Zanzibar becomes the center of the slave trade in East Africa
(c) Chunks of Inaglory
In 1840 the capital of the sultanate was moved to Zanzibar and neighboring islands such as Lamu, Pate and Mombasa were captured. Islamization began in the interior of the continent around 1870. Islam spread along the caravan routes to Lake Victoria, Malawi and Mozambique became Islamic, and later Uganda as well. For the Muslims of the countries, the Sultan of Zanzibar represented the center of Islamic scholarship. A slave monument can be seen in the picture on the left, a reminder that there were slave markets in Zanzibar for many years. The sculptures are by Clara Sörnäs.
Islam in Africa today
More than 40 percent of the African population today belong to Islam. In the North African countries, more than 90 percent of the residents are Muslim. The numbers vary greatly in the countries of West Africa. The teaching of Allah divided the continent into an Islamic north and an African south. Most African Muslims are Sunnis, including the Sufists, who worship saints and practice “un-Islamic” rites. They are among the Muslims who changed Islam most in the course of its spread in Africa. Depending on the region, the teaching of Allah has been more or less strongly Africanized. Above all, the Berber peoples in North Africa retained their animistic ideas alongside Islam. The self-confident Berber women were unwilling to submit to the misogynist ideas of the Islamic faith. The Berbers were also too liberal to use the cruel punishments prescribed by Sharia law. The same applies to West Africa. Here, too, old beliefs exist alongside Islam. Today Islam is spreading more and more into southern Africa. Two changes can be seen here. The number of those calling for a return to pure Islam is increasing. Radical Islamism is gaining more and more influence on African soil.
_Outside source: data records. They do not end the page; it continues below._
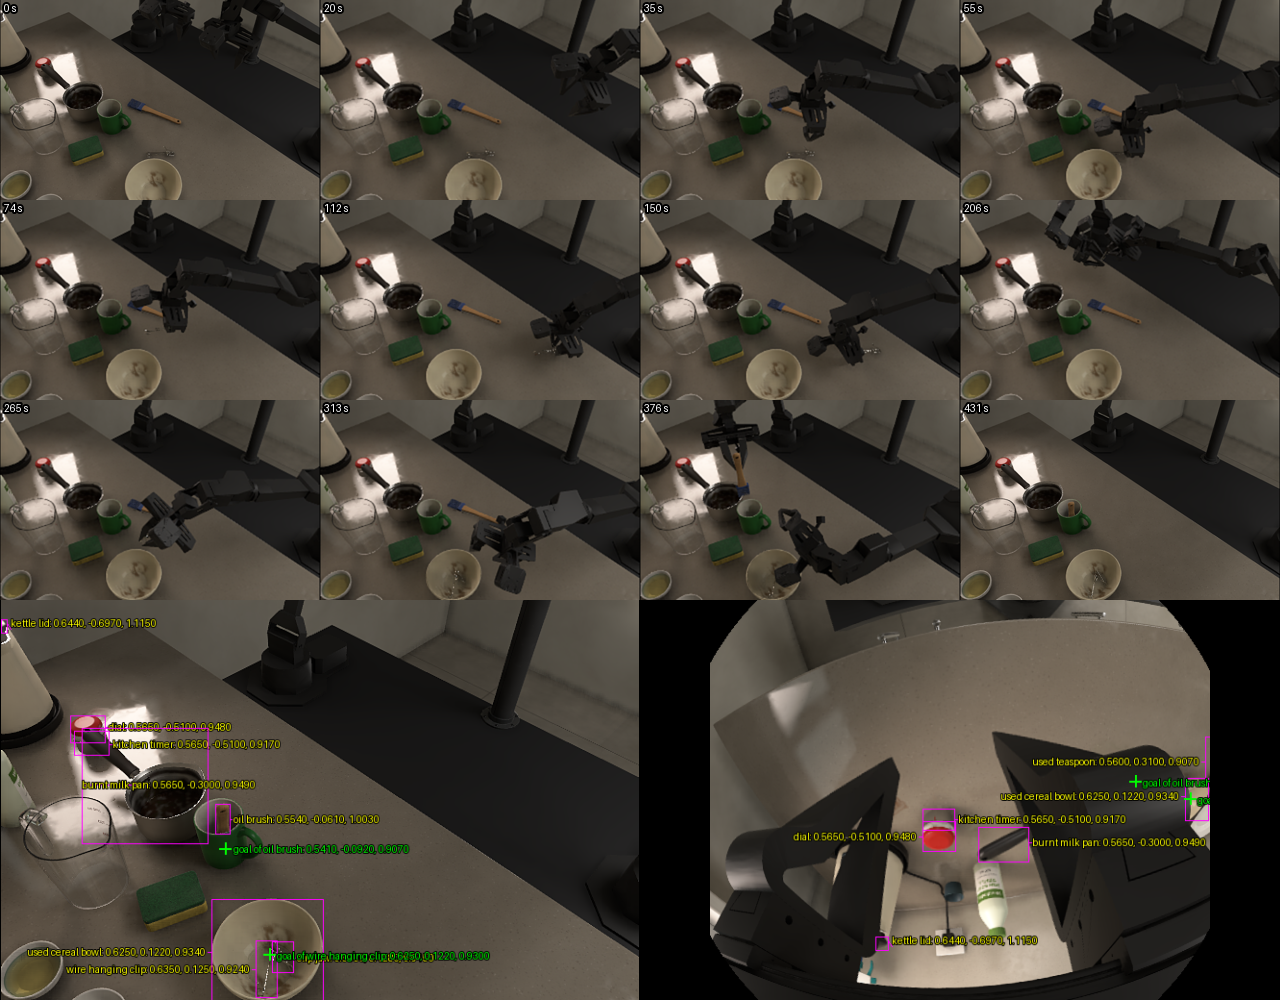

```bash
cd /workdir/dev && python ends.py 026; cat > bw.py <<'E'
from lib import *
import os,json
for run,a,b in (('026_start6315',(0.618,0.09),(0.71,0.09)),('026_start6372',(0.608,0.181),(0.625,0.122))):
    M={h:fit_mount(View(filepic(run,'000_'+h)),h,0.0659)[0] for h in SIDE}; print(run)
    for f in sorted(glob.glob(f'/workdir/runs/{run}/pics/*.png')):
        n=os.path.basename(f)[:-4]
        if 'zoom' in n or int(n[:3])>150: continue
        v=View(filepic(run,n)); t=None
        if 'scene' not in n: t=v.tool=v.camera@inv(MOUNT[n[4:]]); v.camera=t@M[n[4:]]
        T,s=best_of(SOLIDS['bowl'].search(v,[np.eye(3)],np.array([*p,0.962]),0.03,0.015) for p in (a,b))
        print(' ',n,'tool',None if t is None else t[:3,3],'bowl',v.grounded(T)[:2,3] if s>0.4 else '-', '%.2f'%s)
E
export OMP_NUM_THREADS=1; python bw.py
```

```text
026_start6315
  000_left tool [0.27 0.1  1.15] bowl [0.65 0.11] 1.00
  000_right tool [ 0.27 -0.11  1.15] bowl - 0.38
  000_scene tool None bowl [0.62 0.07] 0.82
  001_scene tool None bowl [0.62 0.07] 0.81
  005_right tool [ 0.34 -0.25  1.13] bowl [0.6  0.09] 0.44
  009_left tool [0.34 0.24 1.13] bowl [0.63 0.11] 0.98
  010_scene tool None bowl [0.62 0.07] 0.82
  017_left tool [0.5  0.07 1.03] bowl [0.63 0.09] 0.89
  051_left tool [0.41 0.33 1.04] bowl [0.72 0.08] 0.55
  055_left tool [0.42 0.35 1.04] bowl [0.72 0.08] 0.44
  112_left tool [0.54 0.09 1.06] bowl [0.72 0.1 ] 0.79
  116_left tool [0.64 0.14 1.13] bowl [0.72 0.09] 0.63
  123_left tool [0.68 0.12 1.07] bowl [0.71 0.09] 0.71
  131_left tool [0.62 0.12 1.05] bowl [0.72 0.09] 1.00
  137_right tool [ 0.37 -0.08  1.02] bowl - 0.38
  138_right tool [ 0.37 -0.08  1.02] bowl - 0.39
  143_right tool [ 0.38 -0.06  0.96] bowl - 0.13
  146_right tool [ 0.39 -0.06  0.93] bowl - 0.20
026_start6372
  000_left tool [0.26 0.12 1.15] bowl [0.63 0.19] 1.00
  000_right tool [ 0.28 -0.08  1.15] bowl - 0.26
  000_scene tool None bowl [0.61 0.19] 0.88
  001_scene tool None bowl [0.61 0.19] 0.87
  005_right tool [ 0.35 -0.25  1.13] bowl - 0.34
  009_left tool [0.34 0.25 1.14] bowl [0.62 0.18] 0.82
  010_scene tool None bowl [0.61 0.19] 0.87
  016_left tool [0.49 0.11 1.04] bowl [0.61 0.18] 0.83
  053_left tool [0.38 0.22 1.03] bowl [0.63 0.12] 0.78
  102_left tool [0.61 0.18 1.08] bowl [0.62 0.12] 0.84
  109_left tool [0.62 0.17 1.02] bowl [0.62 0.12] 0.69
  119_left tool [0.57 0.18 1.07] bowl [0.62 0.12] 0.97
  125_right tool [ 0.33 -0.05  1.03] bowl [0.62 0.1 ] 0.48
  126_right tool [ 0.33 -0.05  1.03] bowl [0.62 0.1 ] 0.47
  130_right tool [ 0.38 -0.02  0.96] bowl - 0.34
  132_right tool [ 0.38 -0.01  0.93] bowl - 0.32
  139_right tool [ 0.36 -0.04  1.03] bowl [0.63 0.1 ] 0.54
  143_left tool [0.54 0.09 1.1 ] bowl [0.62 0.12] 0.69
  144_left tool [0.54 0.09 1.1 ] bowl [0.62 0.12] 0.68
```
Radical Islamic Movements in North Africa
(c) Anne Look
In East African countries like Somalia, the Al Shabaab militia governs, who want to transform the country on the Horn into a state of God. But Somalia is just one country among many where radicals have gained a foothold. Their zone of influence extends from Mauritania on the Atlantic across the Sahel and Sudan to Mogadishu on the Indian Ocean. On the other hand, they are gaining influence in West African countries, where governments are at the helm that hardly put a stop to the radical forces. The situation has deteriorated particularly in countries such as Nigeria and Mali, where there are secession movements by individual ethnic groups, such as the Ansar Dine rebels in Mali, on the right in the picture. And they are gaining popularity where there is poverty and unemployment, as in Nigeria. Here they lead to conditions similar to civil war.